Sans que nous n'ayons le temps de protester l'acteur de cinéma muet s'élance, d'une démarche questionnable, dans les escaliers. D'un accord commun, nous choisissons de l'attendre et de refermer la porte. Après tout : nous n'aurons peut-être qu'une seule chance, ce serait stupide de ne pas se préparer convenablement. Même si… il faut le reconnaître, le temps nous manque déjà.
Utiliser l'équipement professionnel de l'aviatrice pourrait se révéler capital, j'en conviens. Mais tout semble s'accélérer. Dépêche toi, Neville. Dépêche toi !

Plusieurs minutes s'écoulent avant que ne nous parvienne de nouveau des bruits de pas dans l'escalier. Très vite suivis par des râles d’essoufflement. La voix féminine questionnant “Encore combien d'étage… reste-t-il…?” me surprend. Je ne m'attendais pas à quelqu'un d'autre que Neville Sinclair et pourtant, le voilà qui arrive à notre étage, le visage complètement rougi par l'effort, accompagné par Ruth Copeland elle-même. Celle-ci semble tenir un peu mieux l'effort mais montre des signes d'essoufflements malgré tout.
Je ne pensais pas que vous reviendriez à deux.
- Elle a… elle a… aaaaaah ! Elle…
- Disons plus simplement que j'ai insisté pour voir ce qui pouvait nécessiter mon équipement. J'y tiens beaucoup, voyez-vous.
- Une image sera probablement plus parlante.
Après avoir prononcé ces mots, je me déporte jusqu'au battant que j'ouvre pour révéler la pièce ensablée. Je vois la jeune femme s'avancer pour mieux observer le spectacle surréaliste qui s'offre à nous.
Il nous faut ces câbles là-bas, énonce Jack en les désignant du menton.
- Très bien mais pourquoi ?
- Miss Copeland, nous pouvons prendre le temps de tout vous expliquer et risquer de tous mourir ou bien vous vous empressez de nous prêter vos accessoires.
La voix tranchante et glaciale de Vicky Roselli laisse un court blanc.

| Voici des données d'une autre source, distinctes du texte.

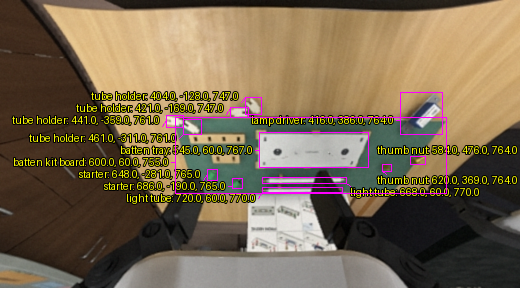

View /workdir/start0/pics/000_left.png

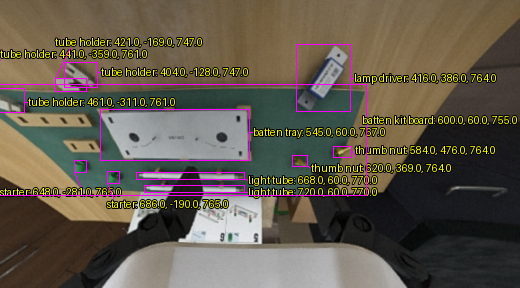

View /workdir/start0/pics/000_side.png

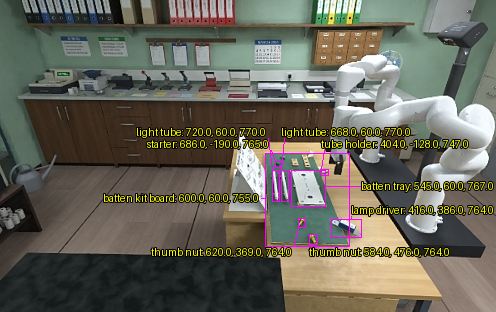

Je crains que cela ne frustre et fasse repartir l'aviatrice professionnelle mais, fusillant du regard la femme en robe de soirée, elle se défait de sa paire de lunette d'aviation qu'elle tend à Jack bientôt.
Prenez-en soin.
Une bourrasque nous parvient, je referme la porte et patiente le temps que Jack Dempsey s'équipe. Dès qu'il est prêt, j'ouvre de nouveau en lui souhaitant sobrement “bonne chance”. Je le pense sincèrement.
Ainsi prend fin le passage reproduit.